The study says it would take a motorist 49.7 minutes during morning
peak hours to get from the center of South Brunswick — along Route 522
in the vicinity of Kingston Lane — to Princeton Junction along Route
571 in the vicinity of the Northeast Corridor Rail Line. The same trip
took 28.5 minutes in 2001, according to the traffic model. The same
trip that took 27 minutes during evening peak hours in 2001 and would
take 36.3 minutes by 2028.
According to the study, delays at intersections in the study area are
expected to increase a median 85 percent by 2028. That includes a
increase in travel time at the intersection of Route 27 and Raymond
Road in Kingston from 10 seconds during morning peak hours in 2001 to
just under 3 minutes, 70 seconds, during morning peak hours in 2028.
The study also shows that three intersections in South Brunswick would
have a decrease in wait time during morning peak hours by 2028. The
intersection of Route 1 and Major and Sand Hills roads showed a
decrease in wait time from about 4½ minutes, 259 seconds, to 3
minutes and 18 seconds by 2028.
The intersection of Route 522 and Kingston Road had a 5 minute 23
second wait in 2001, and is expected to decrease to 5 minutes by 2028,
according to the study. The intersection of Route 1 and Route 522 will
go from about 11 minutes and 43 seconds in 2001 during morning peak
hours to about 8 minutes and 26 seconds.
The Army Corps also graded intersections in the study, with crossings
with getting grades on a letter scale, from A to F. The grades indicate
the intersections' level of service, or LOS. LOS is based on the
average delay per vehicle for criteria that includes speed, travel
time, maneuverability and safety at each intersection. A road that has
received an F, has reached its capacity, traffic flow is interrupted,
maneuverability is restricted and significant traffic exists.
The Army Corps compares the current status of intersections like Route
27 and Raymond Road and Route 1 and Major and Sand Hills roads with
conditions in 2028.
According to the report, the
intersection of Route 27 and Raymond Road received an F for morning
traveling, and a B for evening peak hours. If Route 92 is built, the
intersection would remain an F for morning peak hours and drops from B
to E during evening peak hours.
The intersections of Route 27 and Route 522, and Route 1 and Major and
Sand Hills roads, Plainsboro Road and Route 535 and Georges and
Kingston roads all showed improvement with Route 92.

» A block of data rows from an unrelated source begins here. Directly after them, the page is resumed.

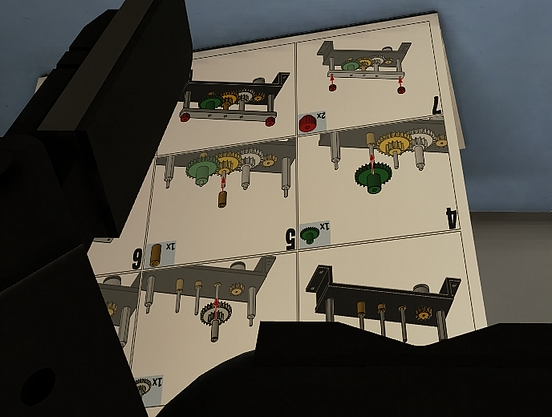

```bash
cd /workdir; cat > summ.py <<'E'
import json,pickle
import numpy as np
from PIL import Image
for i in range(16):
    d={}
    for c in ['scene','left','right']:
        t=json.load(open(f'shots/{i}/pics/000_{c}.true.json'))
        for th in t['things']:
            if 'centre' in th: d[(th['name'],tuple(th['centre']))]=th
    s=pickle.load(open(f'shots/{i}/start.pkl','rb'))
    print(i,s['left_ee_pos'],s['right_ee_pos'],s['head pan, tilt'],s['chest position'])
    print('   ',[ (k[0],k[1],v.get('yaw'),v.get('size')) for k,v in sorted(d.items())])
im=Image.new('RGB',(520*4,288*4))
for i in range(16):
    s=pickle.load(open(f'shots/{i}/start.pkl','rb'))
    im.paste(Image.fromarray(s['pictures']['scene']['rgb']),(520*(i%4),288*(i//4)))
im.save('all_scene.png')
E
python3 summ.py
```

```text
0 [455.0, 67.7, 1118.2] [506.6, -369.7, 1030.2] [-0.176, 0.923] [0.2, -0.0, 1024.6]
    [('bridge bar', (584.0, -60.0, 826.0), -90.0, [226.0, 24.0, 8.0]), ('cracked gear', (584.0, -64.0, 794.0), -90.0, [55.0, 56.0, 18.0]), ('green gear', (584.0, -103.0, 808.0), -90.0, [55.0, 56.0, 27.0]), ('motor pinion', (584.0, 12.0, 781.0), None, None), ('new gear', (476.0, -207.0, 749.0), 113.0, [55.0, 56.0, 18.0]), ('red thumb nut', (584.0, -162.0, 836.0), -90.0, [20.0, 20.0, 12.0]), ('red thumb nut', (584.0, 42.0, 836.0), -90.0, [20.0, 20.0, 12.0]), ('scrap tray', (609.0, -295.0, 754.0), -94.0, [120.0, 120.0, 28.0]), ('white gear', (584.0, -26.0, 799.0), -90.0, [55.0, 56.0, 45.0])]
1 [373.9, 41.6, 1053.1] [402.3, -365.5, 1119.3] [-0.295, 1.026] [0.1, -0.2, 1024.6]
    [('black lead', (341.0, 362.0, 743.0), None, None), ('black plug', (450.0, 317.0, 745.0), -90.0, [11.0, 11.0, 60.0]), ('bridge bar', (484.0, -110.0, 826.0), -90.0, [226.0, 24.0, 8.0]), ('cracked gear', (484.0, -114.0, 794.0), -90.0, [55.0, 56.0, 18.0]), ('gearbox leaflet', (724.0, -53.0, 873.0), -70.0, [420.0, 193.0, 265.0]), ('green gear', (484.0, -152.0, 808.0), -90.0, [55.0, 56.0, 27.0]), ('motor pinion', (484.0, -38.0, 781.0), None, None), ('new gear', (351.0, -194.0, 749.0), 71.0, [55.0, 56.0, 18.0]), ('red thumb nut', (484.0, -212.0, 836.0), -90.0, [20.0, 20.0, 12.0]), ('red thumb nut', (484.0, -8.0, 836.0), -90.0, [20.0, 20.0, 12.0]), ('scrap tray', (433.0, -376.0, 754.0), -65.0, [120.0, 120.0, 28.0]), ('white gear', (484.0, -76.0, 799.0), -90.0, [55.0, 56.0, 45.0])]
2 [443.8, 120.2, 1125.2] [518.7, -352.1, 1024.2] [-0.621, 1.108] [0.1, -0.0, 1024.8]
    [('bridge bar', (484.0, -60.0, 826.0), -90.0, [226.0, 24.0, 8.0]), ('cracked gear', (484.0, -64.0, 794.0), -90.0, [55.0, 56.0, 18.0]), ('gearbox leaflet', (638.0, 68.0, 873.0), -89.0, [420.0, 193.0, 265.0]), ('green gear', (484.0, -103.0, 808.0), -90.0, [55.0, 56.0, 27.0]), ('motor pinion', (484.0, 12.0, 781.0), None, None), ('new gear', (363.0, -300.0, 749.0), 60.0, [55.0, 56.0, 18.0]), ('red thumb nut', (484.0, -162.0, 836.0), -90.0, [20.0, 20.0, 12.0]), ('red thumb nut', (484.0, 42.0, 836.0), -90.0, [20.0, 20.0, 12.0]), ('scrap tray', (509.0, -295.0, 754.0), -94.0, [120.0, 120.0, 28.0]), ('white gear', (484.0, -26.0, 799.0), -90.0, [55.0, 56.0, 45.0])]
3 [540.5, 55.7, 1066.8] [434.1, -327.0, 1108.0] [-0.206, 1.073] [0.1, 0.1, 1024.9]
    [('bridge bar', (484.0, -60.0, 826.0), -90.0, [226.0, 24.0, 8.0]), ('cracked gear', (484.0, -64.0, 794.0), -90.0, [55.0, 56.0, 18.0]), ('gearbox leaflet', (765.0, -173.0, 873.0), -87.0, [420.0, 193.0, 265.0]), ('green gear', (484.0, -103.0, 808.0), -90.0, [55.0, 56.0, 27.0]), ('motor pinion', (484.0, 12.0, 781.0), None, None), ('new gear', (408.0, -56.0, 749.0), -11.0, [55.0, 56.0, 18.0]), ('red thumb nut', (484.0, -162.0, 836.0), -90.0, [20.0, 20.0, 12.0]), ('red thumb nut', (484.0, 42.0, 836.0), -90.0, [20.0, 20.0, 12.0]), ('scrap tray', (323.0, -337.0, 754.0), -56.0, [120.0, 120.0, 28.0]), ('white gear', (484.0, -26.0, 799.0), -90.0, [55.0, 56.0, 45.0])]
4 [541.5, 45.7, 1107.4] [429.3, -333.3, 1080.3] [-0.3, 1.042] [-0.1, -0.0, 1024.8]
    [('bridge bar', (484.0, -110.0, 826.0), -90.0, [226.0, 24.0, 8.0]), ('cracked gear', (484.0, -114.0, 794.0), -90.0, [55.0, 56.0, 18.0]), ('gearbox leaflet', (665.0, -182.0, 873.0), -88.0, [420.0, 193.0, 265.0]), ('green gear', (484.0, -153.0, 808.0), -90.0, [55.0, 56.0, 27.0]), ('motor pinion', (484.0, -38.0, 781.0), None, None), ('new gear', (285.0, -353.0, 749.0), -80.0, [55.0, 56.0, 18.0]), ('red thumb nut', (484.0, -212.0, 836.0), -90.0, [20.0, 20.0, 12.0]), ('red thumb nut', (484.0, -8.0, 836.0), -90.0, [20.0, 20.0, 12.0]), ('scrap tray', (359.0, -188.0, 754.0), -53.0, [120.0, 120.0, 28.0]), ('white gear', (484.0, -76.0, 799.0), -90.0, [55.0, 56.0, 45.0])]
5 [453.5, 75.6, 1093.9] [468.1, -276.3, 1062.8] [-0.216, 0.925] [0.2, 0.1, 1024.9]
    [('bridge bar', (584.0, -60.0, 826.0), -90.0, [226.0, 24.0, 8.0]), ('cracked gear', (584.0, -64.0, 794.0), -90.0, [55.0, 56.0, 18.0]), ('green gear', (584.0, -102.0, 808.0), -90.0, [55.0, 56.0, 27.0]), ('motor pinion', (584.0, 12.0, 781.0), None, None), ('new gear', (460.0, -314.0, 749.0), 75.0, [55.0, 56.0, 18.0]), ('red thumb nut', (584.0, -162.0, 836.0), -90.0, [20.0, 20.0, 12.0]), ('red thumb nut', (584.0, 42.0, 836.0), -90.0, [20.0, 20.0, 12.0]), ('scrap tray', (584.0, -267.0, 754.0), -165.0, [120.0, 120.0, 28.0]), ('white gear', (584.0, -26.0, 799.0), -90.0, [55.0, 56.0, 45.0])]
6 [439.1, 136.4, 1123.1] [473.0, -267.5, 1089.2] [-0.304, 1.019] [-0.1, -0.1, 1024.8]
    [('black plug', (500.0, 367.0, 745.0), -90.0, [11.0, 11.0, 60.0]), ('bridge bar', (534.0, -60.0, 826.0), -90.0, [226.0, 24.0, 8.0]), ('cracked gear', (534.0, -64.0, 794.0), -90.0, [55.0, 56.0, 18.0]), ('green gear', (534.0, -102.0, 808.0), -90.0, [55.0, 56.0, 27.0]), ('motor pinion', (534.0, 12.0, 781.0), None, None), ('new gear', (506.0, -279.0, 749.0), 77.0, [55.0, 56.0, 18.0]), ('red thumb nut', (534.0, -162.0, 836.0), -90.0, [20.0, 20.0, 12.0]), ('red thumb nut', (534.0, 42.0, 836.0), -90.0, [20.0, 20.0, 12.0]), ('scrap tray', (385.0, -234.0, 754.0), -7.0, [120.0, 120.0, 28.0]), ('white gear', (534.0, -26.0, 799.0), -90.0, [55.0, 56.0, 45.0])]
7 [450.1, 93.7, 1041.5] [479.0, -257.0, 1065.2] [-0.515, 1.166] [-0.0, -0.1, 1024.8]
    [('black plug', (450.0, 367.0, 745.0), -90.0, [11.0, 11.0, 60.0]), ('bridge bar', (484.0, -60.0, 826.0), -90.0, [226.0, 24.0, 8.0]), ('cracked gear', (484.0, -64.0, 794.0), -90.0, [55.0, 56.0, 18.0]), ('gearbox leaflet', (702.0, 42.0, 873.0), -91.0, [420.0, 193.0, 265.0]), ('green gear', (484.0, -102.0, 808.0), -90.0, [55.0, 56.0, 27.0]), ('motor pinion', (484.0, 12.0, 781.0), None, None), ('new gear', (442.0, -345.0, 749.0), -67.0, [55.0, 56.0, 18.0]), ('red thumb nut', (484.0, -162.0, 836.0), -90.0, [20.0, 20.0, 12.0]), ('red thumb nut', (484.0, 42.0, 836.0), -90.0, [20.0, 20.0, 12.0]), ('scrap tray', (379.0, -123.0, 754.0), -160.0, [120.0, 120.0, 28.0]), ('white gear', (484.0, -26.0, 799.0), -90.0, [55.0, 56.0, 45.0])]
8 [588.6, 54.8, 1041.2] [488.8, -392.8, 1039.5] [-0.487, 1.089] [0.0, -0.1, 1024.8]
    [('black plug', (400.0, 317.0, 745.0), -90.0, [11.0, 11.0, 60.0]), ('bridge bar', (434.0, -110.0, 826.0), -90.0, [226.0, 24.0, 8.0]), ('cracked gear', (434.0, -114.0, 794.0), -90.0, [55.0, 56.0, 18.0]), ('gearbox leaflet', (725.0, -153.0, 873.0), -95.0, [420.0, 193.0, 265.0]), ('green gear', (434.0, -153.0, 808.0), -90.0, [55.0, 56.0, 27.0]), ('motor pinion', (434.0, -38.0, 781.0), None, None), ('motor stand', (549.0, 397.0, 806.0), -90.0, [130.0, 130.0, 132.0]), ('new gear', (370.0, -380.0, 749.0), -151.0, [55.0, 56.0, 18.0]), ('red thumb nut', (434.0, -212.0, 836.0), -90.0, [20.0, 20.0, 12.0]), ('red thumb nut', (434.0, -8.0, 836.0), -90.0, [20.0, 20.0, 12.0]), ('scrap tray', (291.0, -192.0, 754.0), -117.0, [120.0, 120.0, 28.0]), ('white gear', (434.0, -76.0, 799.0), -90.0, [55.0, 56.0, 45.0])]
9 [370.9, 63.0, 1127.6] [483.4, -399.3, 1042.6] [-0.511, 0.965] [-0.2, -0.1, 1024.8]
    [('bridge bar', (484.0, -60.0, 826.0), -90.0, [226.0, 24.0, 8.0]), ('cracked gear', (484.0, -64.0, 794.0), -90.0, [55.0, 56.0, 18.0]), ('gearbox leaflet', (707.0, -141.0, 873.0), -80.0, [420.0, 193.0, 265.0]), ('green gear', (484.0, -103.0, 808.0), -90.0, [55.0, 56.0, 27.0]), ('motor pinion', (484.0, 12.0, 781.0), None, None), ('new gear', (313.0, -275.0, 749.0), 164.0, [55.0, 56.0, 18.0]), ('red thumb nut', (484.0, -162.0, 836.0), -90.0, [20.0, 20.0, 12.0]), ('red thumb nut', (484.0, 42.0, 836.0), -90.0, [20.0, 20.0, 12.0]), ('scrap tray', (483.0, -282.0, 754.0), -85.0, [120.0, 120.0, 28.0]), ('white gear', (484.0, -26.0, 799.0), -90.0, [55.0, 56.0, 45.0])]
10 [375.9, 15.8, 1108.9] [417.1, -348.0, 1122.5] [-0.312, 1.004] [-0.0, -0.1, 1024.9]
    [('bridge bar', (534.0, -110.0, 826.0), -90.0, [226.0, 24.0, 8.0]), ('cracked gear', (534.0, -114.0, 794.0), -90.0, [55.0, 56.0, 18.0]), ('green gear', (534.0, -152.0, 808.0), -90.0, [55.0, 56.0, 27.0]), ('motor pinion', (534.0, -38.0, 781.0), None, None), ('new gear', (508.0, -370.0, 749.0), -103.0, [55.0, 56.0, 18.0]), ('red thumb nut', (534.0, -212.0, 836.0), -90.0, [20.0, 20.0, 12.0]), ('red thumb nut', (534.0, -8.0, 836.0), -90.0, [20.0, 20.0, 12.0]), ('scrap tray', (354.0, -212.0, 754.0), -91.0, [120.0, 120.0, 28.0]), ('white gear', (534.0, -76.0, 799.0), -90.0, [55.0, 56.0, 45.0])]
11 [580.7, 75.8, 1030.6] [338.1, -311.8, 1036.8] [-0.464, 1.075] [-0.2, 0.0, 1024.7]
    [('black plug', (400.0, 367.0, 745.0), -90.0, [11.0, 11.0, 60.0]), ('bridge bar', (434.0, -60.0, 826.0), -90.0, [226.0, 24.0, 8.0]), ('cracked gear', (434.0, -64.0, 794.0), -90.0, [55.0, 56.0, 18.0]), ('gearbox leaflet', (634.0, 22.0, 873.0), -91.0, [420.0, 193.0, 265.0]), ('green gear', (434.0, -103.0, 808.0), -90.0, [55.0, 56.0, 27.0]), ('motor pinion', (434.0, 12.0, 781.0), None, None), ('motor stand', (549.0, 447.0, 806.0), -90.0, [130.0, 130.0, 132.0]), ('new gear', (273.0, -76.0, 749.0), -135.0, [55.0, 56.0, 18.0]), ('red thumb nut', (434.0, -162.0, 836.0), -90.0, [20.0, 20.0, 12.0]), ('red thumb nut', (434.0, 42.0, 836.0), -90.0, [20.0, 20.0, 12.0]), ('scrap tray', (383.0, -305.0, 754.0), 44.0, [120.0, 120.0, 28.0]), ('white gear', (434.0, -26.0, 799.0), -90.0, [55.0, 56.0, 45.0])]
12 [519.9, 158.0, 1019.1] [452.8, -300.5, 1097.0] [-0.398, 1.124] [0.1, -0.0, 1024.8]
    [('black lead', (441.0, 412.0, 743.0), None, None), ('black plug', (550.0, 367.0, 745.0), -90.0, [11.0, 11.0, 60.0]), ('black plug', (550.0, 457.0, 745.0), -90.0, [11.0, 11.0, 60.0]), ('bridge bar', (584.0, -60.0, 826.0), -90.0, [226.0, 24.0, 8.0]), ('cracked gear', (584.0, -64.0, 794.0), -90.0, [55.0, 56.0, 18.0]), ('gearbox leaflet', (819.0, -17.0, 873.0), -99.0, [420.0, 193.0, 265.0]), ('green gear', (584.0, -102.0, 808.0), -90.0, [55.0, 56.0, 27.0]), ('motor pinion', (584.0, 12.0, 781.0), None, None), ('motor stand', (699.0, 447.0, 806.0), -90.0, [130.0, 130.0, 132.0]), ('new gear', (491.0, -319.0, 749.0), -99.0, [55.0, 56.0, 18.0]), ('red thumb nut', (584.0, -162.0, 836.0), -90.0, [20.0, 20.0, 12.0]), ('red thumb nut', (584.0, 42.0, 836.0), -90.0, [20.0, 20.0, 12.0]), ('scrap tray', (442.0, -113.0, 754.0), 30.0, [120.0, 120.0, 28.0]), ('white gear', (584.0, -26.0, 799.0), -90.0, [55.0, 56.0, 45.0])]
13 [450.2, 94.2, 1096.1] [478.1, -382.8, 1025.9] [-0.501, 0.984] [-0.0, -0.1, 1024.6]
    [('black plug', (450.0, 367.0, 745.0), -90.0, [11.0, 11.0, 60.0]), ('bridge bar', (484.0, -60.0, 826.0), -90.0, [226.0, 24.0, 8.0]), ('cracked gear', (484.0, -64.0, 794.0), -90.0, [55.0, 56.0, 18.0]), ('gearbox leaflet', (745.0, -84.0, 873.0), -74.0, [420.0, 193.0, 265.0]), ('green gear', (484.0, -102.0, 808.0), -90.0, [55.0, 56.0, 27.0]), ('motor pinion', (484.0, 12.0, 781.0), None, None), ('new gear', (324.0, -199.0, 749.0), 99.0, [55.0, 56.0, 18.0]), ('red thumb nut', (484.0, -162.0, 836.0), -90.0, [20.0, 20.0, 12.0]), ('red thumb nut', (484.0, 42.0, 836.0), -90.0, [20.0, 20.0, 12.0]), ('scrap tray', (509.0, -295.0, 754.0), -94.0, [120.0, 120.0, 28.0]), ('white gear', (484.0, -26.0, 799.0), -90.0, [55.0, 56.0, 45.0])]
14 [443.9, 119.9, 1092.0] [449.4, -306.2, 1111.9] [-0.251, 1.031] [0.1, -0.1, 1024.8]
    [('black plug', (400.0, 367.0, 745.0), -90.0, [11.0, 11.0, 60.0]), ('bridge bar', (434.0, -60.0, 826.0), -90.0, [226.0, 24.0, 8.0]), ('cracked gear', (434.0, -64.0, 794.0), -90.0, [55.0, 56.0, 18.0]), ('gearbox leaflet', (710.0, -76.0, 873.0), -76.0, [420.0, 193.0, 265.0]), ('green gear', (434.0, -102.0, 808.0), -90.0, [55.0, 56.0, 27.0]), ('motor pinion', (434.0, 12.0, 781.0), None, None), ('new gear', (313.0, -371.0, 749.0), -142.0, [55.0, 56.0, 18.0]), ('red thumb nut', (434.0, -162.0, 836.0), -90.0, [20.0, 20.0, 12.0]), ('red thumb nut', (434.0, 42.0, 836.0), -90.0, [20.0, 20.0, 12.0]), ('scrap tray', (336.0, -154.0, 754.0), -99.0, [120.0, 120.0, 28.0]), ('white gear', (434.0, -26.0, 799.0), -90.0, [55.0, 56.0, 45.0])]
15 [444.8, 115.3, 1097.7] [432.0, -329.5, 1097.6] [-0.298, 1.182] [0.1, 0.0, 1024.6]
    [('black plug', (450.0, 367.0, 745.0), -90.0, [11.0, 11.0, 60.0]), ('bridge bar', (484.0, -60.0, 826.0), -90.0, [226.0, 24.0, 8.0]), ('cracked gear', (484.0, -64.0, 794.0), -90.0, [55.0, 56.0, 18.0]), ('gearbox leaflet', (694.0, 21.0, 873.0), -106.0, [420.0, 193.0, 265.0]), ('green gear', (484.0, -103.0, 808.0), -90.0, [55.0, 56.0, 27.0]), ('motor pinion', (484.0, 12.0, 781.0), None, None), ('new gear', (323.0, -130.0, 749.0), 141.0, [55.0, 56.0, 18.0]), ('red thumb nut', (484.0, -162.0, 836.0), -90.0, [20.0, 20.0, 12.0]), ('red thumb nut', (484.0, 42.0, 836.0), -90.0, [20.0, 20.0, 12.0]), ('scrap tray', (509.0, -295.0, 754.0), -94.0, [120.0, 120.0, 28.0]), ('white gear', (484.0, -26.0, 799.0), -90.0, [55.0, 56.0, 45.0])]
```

The study says another expected impact of constructing Route 92 is that
trucks traveling between N.J. Turnpike
Exit 8A and Princeton could find it easier to use Ridge Road between
Route 27 and Route 1 in combination with Route 92. The report estimates
that during each peak hour, an additional 20 trucks would use this
portion of Ridge Road compared if Route 92 is built.
The study says that on average, trucks comprise more than 5 percent of
the total traffic using east-west local and secondary roads. One in
five of these trucks are using local roads to travel through the towns
the roads serve, without servicing the towns. The report said it would
be good to get these trucks on to nonlocal routes. Without any changes
in the traffic network, future increases in truck volumes on local
east-west roads are predicted to increase by approximately 35 percent.